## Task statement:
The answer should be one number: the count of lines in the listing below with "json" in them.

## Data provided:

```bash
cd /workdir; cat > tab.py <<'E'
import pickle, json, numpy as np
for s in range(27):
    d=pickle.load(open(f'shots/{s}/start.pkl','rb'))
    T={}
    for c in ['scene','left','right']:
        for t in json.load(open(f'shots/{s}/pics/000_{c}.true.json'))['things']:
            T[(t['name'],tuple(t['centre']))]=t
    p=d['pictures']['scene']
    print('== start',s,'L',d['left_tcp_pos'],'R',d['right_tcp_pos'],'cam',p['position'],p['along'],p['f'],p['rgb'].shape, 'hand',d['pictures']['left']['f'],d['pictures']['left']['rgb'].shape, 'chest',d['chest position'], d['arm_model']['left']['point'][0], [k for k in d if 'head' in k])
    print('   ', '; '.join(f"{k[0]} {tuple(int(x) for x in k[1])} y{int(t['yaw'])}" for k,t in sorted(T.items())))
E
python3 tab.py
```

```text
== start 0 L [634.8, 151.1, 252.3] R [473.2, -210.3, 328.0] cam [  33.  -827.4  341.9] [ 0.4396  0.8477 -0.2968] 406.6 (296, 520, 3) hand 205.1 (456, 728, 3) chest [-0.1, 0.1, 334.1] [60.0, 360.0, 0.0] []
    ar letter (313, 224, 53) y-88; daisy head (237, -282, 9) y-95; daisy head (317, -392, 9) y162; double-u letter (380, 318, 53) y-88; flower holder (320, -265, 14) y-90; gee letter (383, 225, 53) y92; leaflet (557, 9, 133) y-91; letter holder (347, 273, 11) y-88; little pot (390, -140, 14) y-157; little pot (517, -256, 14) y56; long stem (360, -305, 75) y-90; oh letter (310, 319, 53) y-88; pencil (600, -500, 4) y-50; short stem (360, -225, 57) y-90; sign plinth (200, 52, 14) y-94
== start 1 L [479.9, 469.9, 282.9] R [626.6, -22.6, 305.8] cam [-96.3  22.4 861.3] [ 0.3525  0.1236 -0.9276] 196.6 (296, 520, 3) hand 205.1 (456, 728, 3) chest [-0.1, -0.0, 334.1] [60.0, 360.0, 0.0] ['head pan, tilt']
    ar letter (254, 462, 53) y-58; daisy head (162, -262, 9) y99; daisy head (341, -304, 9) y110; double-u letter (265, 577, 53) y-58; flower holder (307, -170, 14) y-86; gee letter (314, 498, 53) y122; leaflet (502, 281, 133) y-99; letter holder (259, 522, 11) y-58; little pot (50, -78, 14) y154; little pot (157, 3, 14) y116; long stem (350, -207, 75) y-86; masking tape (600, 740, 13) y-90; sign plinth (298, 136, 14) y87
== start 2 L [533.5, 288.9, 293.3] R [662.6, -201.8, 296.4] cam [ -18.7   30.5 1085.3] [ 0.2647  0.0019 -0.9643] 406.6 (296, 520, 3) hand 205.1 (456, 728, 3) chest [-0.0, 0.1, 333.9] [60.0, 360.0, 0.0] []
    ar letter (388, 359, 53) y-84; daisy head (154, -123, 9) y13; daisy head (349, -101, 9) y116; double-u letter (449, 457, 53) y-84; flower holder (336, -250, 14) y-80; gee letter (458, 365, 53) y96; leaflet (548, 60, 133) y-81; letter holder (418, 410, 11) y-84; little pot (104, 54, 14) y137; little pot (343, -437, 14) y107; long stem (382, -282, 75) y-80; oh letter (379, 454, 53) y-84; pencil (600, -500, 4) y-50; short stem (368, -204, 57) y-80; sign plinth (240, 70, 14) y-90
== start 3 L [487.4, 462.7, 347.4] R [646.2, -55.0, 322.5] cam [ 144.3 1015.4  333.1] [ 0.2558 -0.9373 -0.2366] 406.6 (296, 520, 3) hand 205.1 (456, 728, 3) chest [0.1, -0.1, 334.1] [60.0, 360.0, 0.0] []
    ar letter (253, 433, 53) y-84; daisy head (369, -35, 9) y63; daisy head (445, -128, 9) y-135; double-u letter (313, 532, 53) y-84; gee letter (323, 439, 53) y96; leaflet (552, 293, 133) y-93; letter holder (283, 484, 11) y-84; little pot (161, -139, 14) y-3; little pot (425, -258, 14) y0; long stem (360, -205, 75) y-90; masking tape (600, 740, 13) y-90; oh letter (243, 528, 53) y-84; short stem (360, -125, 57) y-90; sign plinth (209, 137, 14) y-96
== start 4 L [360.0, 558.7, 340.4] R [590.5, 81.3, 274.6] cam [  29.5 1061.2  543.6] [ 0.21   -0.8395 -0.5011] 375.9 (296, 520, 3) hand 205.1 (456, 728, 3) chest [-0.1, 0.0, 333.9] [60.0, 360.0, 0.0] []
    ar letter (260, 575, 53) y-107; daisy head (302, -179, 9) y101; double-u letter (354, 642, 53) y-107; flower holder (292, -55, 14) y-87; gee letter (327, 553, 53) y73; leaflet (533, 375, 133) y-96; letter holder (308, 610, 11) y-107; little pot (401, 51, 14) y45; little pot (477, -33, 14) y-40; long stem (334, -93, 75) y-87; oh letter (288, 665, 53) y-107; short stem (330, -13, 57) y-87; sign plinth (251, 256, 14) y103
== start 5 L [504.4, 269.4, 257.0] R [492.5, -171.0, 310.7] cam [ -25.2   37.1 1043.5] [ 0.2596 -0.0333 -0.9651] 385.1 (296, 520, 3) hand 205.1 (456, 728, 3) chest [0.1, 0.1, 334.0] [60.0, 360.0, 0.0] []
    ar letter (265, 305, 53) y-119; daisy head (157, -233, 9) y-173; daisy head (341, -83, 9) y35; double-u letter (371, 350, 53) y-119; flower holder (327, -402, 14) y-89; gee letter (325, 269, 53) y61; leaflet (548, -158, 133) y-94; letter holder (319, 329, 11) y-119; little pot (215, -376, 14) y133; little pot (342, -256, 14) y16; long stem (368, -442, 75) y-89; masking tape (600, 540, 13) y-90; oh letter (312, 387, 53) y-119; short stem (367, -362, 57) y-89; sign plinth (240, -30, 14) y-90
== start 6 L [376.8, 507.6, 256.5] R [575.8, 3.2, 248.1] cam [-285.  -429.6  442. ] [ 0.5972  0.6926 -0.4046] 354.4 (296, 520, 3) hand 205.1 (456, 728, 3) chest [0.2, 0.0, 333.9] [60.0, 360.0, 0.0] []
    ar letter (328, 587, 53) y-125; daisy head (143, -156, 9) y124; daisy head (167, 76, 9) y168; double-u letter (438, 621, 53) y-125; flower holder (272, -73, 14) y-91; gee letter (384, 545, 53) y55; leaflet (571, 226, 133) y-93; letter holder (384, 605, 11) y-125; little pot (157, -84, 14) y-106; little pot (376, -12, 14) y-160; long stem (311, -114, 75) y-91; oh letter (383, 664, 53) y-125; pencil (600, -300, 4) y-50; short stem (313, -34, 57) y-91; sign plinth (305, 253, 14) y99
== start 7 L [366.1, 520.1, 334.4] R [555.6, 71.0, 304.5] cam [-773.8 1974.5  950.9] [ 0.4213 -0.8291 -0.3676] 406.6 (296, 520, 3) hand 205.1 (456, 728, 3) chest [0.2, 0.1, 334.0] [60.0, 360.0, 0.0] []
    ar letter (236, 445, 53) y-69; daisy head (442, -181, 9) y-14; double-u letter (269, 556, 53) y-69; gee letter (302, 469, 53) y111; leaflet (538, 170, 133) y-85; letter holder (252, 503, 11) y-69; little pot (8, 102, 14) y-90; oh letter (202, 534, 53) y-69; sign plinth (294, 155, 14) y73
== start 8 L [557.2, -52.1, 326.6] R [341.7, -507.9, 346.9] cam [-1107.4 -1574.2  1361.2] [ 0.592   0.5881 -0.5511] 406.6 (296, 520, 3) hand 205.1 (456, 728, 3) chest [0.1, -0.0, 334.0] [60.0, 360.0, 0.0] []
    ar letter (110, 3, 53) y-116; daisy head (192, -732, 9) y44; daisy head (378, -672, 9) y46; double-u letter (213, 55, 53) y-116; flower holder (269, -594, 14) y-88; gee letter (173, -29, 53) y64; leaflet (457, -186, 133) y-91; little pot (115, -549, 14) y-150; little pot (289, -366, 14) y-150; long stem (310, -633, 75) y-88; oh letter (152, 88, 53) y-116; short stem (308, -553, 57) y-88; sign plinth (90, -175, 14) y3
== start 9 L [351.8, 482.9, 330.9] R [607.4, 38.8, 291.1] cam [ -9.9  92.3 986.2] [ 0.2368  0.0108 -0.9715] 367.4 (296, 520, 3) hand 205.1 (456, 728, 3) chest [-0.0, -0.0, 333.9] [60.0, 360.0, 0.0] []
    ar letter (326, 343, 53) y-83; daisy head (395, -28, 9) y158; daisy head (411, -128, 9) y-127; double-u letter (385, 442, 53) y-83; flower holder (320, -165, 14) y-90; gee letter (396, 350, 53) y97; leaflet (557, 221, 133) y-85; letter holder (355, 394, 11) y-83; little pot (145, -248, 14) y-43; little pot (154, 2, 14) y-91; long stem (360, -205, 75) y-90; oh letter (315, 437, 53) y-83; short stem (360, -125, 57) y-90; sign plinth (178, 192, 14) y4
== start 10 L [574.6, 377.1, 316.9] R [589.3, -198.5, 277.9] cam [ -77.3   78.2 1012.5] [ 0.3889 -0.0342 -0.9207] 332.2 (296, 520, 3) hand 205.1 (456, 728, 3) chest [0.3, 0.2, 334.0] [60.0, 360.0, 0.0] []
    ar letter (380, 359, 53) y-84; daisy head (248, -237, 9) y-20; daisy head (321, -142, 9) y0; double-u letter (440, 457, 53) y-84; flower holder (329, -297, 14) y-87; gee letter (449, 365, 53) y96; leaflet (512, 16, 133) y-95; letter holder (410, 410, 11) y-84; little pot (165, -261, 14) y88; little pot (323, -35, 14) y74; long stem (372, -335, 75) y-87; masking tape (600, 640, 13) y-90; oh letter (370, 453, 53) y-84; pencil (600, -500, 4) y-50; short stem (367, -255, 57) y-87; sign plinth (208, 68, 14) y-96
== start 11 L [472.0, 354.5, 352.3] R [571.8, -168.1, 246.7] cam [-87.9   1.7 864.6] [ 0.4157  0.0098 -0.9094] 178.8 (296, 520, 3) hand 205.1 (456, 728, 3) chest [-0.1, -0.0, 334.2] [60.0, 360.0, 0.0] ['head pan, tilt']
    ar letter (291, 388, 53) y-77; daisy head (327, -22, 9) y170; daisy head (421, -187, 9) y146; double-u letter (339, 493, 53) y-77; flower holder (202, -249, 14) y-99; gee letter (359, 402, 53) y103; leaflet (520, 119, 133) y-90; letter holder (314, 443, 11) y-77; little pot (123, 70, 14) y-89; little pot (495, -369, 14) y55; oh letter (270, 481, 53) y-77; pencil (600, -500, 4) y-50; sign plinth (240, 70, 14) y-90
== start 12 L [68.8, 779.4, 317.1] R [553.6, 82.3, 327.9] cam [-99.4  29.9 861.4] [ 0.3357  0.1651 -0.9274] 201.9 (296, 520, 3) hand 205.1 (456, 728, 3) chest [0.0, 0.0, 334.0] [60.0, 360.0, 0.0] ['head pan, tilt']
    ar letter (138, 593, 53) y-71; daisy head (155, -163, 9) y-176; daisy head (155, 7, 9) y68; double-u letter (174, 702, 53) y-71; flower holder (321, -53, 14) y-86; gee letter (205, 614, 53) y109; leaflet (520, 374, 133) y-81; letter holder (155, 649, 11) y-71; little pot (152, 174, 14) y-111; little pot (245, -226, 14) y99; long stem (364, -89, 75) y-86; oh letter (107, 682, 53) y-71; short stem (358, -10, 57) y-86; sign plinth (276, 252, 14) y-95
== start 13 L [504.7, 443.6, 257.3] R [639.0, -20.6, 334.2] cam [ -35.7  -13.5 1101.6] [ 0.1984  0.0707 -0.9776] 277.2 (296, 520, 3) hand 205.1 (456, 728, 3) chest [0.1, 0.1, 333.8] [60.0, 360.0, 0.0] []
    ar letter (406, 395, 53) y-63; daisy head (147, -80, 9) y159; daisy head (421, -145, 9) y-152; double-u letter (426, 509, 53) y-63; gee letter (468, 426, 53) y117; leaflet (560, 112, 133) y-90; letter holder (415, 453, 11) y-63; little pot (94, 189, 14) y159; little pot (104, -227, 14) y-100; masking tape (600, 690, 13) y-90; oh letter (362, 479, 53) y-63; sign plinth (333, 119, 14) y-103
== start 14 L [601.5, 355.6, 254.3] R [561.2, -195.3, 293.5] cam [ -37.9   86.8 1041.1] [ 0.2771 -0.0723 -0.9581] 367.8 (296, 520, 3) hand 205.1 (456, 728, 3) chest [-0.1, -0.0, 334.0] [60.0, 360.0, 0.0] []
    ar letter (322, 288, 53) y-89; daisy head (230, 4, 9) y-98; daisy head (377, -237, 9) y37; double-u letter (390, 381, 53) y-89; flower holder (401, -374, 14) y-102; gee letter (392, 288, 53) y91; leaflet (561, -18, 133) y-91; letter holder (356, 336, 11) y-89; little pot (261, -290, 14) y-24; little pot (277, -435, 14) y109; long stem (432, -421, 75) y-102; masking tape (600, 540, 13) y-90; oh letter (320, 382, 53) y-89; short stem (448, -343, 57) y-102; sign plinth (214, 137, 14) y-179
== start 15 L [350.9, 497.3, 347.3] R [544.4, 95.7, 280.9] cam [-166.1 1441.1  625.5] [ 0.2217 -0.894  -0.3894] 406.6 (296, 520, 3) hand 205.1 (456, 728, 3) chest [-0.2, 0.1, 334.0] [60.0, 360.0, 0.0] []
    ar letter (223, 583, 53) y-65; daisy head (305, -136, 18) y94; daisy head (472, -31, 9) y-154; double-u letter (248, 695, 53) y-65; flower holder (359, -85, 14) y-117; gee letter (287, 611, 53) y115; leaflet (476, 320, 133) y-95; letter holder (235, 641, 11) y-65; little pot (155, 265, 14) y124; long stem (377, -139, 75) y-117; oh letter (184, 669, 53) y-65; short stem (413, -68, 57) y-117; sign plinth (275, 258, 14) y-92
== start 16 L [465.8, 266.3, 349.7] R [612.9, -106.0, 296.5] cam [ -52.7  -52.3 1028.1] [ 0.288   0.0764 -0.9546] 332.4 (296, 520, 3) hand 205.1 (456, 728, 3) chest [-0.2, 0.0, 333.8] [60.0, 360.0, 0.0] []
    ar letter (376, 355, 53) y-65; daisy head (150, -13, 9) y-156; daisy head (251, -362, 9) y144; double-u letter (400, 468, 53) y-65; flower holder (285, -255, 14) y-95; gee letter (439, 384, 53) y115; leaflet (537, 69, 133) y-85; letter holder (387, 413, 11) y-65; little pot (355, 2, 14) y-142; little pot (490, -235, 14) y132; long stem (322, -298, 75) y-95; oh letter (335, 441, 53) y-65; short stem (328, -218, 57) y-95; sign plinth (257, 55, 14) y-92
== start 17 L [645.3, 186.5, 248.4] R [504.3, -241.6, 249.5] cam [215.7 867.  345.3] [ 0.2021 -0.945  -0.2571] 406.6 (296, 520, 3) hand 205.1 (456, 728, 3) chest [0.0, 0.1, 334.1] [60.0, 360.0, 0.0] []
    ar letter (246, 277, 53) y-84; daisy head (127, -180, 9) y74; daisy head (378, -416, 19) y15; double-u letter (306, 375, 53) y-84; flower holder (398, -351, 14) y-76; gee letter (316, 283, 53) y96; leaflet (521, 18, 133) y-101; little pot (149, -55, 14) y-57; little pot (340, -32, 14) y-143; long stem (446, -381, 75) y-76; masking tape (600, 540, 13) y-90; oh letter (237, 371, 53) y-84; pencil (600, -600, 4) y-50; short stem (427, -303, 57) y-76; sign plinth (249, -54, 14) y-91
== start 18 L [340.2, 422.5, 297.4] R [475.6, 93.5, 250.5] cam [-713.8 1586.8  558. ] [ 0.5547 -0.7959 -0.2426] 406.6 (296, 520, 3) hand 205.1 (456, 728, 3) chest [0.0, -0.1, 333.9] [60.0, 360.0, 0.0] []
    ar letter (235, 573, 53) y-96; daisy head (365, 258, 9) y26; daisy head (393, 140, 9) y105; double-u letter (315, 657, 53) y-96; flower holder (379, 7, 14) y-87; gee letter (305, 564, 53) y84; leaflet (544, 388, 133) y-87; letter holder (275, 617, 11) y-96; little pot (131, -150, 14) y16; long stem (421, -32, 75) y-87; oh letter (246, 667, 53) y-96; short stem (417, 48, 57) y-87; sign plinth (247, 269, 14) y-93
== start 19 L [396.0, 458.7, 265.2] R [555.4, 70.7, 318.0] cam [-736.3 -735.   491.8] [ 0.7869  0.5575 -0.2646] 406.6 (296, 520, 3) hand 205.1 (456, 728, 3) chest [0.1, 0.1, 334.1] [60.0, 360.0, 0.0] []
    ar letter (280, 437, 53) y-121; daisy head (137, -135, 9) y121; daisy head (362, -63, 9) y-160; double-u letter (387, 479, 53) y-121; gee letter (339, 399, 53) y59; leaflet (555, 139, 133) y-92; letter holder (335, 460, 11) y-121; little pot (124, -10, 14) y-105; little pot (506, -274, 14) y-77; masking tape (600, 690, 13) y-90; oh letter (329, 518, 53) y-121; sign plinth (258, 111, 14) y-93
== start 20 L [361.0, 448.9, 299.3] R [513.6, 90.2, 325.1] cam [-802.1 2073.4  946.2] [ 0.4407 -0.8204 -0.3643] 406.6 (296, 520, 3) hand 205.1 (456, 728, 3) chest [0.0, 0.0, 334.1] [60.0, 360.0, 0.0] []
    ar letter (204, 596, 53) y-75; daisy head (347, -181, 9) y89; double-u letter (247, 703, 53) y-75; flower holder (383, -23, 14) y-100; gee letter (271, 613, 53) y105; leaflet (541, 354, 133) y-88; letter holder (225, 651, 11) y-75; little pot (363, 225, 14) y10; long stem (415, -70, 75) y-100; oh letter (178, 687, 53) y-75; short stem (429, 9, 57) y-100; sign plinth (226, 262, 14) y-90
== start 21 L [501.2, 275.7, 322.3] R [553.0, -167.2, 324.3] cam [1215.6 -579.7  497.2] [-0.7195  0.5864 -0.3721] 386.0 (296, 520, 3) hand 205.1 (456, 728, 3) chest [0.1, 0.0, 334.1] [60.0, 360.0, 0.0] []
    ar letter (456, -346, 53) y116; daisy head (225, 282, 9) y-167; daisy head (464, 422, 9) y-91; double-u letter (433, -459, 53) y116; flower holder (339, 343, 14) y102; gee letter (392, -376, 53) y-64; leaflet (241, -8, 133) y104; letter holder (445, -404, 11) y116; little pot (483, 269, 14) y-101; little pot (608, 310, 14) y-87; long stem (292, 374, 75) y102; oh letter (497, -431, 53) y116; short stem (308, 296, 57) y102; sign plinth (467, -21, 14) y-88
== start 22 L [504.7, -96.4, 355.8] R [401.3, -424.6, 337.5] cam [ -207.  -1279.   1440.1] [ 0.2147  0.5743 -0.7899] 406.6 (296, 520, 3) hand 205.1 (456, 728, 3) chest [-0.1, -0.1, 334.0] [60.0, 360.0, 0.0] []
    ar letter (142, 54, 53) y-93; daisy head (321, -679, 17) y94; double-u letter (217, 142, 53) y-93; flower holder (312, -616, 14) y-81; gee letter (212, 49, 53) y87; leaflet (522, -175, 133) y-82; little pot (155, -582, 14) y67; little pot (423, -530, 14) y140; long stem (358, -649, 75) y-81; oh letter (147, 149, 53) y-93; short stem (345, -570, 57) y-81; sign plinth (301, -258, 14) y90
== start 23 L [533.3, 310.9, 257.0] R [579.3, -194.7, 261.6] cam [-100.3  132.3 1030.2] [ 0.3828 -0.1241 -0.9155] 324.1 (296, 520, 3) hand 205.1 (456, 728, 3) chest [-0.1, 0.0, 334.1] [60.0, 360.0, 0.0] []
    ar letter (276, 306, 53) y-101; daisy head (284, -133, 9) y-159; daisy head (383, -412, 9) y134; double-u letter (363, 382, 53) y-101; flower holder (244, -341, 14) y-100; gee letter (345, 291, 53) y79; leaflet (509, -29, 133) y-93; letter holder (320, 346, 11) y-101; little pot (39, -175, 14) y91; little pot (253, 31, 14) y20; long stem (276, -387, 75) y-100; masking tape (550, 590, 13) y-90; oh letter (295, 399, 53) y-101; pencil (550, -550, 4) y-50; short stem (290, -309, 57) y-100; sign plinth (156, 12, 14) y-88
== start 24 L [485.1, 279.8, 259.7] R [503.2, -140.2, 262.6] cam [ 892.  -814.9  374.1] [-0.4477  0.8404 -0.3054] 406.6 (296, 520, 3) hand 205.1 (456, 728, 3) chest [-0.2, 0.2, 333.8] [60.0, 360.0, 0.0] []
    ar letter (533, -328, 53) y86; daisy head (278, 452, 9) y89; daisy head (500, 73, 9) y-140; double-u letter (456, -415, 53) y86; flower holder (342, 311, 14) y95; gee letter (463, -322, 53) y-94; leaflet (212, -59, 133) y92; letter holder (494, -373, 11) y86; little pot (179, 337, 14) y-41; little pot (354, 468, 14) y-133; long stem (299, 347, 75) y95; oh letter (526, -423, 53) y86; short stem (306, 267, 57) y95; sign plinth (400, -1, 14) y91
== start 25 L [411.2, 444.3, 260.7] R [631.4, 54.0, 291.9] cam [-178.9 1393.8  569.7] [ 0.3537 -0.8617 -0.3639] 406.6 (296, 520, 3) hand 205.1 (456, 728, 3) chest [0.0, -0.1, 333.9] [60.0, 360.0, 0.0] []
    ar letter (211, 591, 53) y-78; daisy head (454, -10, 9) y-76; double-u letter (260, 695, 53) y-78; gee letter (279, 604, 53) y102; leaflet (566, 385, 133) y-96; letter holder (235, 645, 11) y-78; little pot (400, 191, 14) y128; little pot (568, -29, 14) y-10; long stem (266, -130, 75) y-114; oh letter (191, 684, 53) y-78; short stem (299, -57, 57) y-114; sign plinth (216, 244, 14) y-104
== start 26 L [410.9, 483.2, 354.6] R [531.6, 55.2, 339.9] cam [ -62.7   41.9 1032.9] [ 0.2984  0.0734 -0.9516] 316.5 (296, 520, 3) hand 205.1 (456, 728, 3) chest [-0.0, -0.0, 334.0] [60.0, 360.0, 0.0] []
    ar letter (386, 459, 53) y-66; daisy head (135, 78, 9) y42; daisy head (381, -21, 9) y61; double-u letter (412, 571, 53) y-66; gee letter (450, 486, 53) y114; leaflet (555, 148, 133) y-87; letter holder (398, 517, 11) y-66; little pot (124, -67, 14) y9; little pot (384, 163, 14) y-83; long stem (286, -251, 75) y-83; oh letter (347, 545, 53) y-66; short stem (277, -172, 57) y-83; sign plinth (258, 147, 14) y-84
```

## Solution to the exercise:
2